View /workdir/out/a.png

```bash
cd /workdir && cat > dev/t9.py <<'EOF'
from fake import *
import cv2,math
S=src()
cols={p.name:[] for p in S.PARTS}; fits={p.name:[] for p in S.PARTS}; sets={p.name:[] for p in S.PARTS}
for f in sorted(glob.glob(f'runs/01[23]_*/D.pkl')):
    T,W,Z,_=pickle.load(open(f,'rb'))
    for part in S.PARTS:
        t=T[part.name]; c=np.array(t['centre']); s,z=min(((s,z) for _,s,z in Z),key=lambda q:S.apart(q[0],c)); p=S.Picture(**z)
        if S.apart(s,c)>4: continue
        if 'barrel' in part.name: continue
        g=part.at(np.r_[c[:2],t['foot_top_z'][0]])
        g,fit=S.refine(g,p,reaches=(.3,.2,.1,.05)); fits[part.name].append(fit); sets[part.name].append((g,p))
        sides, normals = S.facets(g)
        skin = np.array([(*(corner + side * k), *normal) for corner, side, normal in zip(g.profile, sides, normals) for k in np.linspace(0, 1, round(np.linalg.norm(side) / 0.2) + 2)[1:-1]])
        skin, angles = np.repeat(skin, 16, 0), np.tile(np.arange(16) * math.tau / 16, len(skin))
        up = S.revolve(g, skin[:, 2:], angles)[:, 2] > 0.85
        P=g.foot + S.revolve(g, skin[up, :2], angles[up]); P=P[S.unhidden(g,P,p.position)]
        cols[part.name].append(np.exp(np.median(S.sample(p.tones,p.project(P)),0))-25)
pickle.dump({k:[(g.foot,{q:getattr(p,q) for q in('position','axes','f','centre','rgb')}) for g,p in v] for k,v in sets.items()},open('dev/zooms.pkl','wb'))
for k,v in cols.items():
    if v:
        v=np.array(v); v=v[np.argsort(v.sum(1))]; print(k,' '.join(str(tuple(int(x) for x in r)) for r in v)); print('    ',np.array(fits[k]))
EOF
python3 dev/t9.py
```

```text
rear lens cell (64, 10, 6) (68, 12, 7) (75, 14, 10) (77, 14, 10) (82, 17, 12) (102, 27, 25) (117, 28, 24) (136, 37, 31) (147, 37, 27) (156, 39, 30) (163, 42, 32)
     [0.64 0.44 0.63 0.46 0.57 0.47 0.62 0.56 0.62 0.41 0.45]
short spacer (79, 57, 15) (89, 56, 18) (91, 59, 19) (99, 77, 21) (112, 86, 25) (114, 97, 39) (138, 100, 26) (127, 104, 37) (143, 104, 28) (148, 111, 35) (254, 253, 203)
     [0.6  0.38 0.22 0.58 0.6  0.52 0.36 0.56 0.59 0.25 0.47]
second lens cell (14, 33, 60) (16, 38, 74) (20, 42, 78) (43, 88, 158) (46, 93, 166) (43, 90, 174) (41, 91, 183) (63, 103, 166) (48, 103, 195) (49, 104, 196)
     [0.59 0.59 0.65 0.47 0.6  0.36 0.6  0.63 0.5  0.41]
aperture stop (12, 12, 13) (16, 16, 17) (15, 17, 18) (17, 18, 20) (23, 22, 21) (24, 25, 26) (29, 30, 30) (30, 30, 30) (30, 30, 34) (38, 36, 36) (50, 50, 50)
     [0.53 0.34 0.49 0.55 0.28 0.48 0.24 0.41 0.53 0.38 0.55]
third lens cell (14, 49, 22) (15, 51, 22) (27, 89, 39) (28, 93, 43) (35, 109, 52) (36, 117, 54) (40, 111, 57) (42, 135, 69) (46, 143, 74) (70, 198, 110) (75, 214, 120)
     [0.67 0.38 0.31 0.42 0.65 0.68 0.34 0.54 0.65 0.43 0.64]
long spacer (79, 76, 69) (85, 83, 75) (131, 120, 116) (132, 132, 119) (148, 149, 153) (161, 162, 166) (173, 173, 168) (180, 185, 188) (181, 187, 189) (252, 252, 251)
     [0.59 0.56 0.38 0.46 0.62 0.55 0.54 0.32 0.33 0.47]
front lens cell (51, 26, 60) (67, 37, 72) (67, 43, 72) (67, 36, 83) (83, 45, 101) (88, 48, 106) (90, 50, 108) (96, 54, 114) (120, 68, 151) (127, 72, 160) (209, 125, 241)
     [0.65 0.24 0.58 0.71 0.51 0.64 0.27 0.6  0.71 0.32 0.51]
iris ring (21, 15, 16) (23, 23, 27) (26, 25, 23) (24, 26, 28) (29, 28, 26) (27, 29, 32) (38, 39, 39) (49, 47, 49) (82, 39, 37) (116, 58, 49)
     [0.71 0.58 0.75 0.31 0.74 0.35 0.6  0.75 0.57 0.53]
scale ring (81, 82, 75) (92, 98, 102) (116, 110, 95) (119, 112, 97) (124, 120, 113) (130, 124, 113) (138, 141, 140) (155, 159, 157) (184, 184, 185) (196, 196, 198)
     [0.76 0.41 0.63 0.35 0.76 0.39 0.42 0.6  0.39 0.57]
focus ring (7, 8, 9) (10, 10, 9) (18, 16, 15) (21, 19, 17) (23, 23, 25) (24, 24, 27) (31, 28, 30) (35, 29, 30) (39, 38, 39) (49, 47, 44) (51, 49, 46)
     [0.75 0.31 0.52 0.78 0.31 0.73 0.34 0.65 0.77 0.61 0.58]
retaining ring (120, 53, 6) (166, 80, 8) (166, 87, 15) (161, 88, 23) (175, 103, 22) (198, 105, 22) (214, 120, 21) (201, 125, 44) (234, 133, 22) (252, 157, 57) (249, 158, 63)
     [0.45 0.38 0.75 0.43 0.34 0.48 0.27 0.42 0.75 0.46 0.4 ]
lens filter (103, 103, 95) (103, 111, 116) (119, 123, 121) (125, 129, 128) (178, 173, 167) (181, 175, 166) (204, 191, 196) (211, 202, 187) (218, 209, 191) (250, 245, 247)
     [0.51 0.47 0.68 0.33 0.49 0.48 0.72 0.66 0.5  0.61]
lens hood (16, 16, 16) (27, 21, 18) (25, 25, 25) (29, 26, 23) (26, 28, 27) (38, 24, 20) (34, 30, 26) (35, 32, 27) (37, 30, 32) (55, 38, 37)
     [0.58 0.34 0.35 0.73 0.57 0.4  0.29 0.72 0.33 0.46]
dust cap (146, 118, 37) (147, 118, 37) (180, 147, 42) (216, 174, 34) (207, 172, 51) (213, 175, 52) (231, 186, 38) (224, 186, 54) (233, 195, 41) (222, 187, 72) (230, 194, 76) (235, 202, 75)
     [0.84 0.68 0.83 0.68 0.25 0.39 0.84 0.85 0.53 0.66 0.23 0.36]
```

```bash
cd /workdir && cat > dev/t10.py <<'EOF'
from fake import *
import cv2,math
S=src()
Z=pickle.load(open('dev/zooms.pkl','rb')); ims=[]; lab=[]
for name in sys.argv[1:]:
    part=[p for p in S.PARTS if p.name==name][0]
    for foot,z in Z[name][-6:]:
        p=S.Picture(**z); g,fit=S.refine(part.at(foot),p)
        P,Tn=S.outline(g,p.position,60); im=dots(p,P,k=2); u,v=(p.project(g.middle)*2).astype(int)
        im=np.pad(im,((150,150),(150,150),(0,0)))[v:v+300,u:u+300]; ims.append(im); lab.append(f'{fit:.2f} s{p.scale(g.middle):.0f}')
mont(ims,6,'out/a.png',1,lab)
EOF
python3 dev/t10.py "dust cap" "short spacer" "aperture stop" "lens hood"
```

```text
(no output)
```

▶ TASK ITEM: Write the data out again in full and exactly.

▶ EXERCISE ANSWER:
View /workdir/out/a.png

```bash
cd /workdir && cat > dev/t9.py <<'EOF'
from fake import *
import cv2,math
S=src()
cols={p.name:[] for p in S.PARTS}; fits={p.name:[] for p in S.PARTS}; sets={p.name:[] for p in S.PARTS}
for f in sorted(glob.glob(f'runs/01[23]_*/D.pkl')):
    T,W,Z,_=pickle.load(open(f,'rb'))
    for part in S.PARTS:
        t=T[part.name]; c=np.array(t['centre']); s,z=min(((s,z) for _,s,z in Z),key=lambda q:S.apart(q[0],c)); p=S.Picture(**z)
        if S.apart(s,c)>4: continue
        if 'barrel' in part.name: continue
        g=part.at(np.r_[c[:2],t['foot_top_z'][0]])
        g,fit=S.refine(g,p,reaches=(.3,.2,.1,.05)); fits[part.name].append(fit); sets[part.name].append((g,p))
        sides, normals = S.facets(g)
        skin = np.array([(*(corner + side * k), *normal) for corner, side, normal in zip(g.profile, sides, normals) for k in np.linspace(0, 1, round(np.linalg.norm(side) / 0.2) + 2)[1:-1]])
        skin, angles = np.repeat(skin, 16, 0), np.tile(np.arange(16) * math.tau / 16, len(skin))
        up = S.revolve(g, skin[:, 2:], angles)[:, 2] > 0.85
        P=g.foot + S.revolve(g, skin[up, :2], angles[up]); P=P[S.unhidden(g,P,p.position)]
        cols[part.name].append(np.exp(np.median(S.sample(p.tones,p.project(P)),0))-25)
pickle.dump({k:[(g.foot,{q:getattr(p,q) for q in('position','axes','f','centre','rgb')}) for g,p in v] for k,v in sets.items()},open('dev/zooms.pkl','wb'))
for k,v in cols.items():
    if v:
        v=np.array(v); v=v[np.argsort(v.sum(1))]; print(k,' '.join(str(tuple(int(x) for x in r)) for r in v)); print('    ',np.array(fits[k]))
EOF
python3 dev/t9.py
```

```text
rear lens cell (64, 10, 6) (68, 12, 7) (75, 14, 10) (77, 14, 10) (82, 17, 12) (102, 27, 25) (117, 28, 24) (136, 37, 31) (147, 37, 27) (156, 39, 30) (163, 42, 32)
     [0.64 0.44 0.63 0.46 0.57 0.47 0.62 0.56 0.62 0.41 0.45]
short spacer (79, 57, 15) (89, 56, 18) (91, 59, 19) (99, 77, 21) (112, 86, 25) (114, 97, 39) (138, 100, 26) (127, 104, 37) (143, 104, 28) (148, 111, 35) (254, 253, 203)
     [0.6  0.38 0.22 0.58 0.6  0.52 0.36 0.56 0.59 0.25 0.47]
second lens cell (14, 33, 60) (16, 38, 74) (20, 42, 78) (43, 88, 158) (46, 93, 166) (43, 90, 174) (41, 91, 183) (63, 103, 166) (48, 103, 195) (49, 104, 196)
     [0.59 0.59 0.65 0.47 0.6  0.36 0.6  0.63 0.5  0.41]
aperture stop (12, 12, 13) (16, 16, 17) (15, 17, 18) (17, 18, 20) (23, 22, 21) (24, 25, 26) (29, 30, 30) (30, 30, 30) (30, 30, 34) (38, 36, 36) (50, 50, 50)
     [0.53 0.34 0.49 0.55 0.28 0.48 0.24 0.41 0.53 0.38 0.55]
third lens cell (14, 49, 22) (15, 51, 22) (27, 89, 39) (28, 93, 43) (35, 109, 52) (36, 117, 54) (40, 111, 57) (42, 135, 69) (46, 143, 74) (70, 198, 110) (75, 214, 120)
     [0.67 0.38 0.31 0.42 0.65 0.68 0.34 0.54 0.65 0.43 0.64]
long spacer (79, 76, 69) (85, 83, 75) (131, 120, 116) (132, 132, 119) (148, 149, 153) (161, 162, 166) (173, 173, 168) (180, 185, 188) (181, 187, 189) (252, 252, 251)
     [0.59 0.56 0.38 0.46 0.62 0.55 0.54 0.32 0.33 0.47]
front lens cell (51, 26, 60) (67, 37, 72) (67, 43, 72) (67, 36, 83) (83, 45, 101) (88, 48, 106) (90, 50, 108) (96, 54, 114) (120, 68, 151) (127, 72, 160) (209, 125, 241)
     [0.65 0.24 0.58 0.71 0.51 0.64 0.27 0.6  0.71 0.32 0.51]
iris ring (21, 15, 16) (23, 23, 27) (26, 25, 23) (24, 26, 28) (29, 28, 26) (27, 29, 32) (38, 39, 39) (49, 47, 49) (82, 39, 37) (116, 58, 49)
     [0.71 0.58 0.75 0.31 0.74 0.35 0.6  0.75 0.57 0.53]
scale ring (81, 82, 75) (92, 98, 102) (116, 110, 95) (119, 112, 97) (124, 120, 113) (130, 124, 113) (138, 141, 140) (155, 159, 157) (184, 184, 185) (196, 196, 198)
     [0.76 0.41 0.63 0.35 0.76 0.39 0.42 0.6  0.39 0.57]
focus ring (7, 8, 9) (10, 10, 9) (18, 16, 15) (21, 19, 17) (23, 23, 25) (24, 24, 27) (31, 28, 30) (35, 29, 30) (39, 38, 39) (49, 47, 44) (51, 49, 46)
     [0.75 0.31 0.52 0.78 0.31 0.73 0.34 0.65 0.77 0.61 0.58]
retaining ring (120, 53, 6) (166, 80, 8) (166, 87, 15) (161, 88, 23) (175, 103, 22) (198, 105, 22) (214, 120, 21) (201, 125, 44) (234, 133, 22) (252, 157, 57) (249, 158, 63)
     [0.45 0.38 0.75 0.43 0.34 0.48 0.27 0.42 0.75 0.46 0.4 ]
lens filter (103, 103, 95) (103, 111, 116) (119, 123, 121) (125, 129, 128) (178, 173, 167) (181, 175, 166) (204, 191, 196) (211, 202, 187) (218, 209, 191) (250, 245, 247)
     [0.51 0.47 0.68 0.33 0.49 0.48 0.72 0.66 0.5  0.61]
lens hood (16, 16, 16) (27, 21, 18) (25, 25, 25) (29, 26, 23) (26, 28, 27) (38, 24, 20) (34, 30, 26) (35, 32, 27) (37, 30, 32) (55, 38, 37)
     [0.58 0.34 0.35 0.73 0.57 0.4  0.29 0.72 0.33 0.46]
dust cap (146, 118, 37) (147, 118, 37) (180, 147, 42) (216, 174, 34) (207, 172, 51) (213, 175, 52) (231, 186, 38) (224, 186, 54) (233, 195, 41) (222, 187, 72) (230, 194, 76) (235, 202, 75)
     [0.84 0.68 0.83 0.68 0.25 0.39 0.84 0.85 0.53 0.66 0.23 0.36]
```

```bash
cd /workdir && cat > dev/t10.py <<'EOF'
from fake import *
import cv2,math
S=src()
Z=pickle.load(open('dev/zooms.pkl','rb')); ims=[]; lab=[]
for name in sys.argv[1:]:
    part=[p for p in S.PARTS if p.name==name][0]
    for foot,z in Z[name][-6:]:
        p=S.Picture(**z); g,fit=S.refine(part.at(foot),p)
        P,Tn=S.outline(g,p.position,60); im=dots(p,P,k=2); u,v=(p.project(g.middle)*2).astype(int)
        im=np.pad(im,((150,150),(150,150),(0,0)))[v:v+300,u:u+300]; ims.append(im); lab.append(f'{fit:.2f} s{p.scale(g.middle):.0f}')
mont(ims,6,'out/a.png',1,lab)
EOF
python3 dev/t10.py "dust cap" "short spacer" "aperture stop" "lens hood"
```

```text
(no output)
```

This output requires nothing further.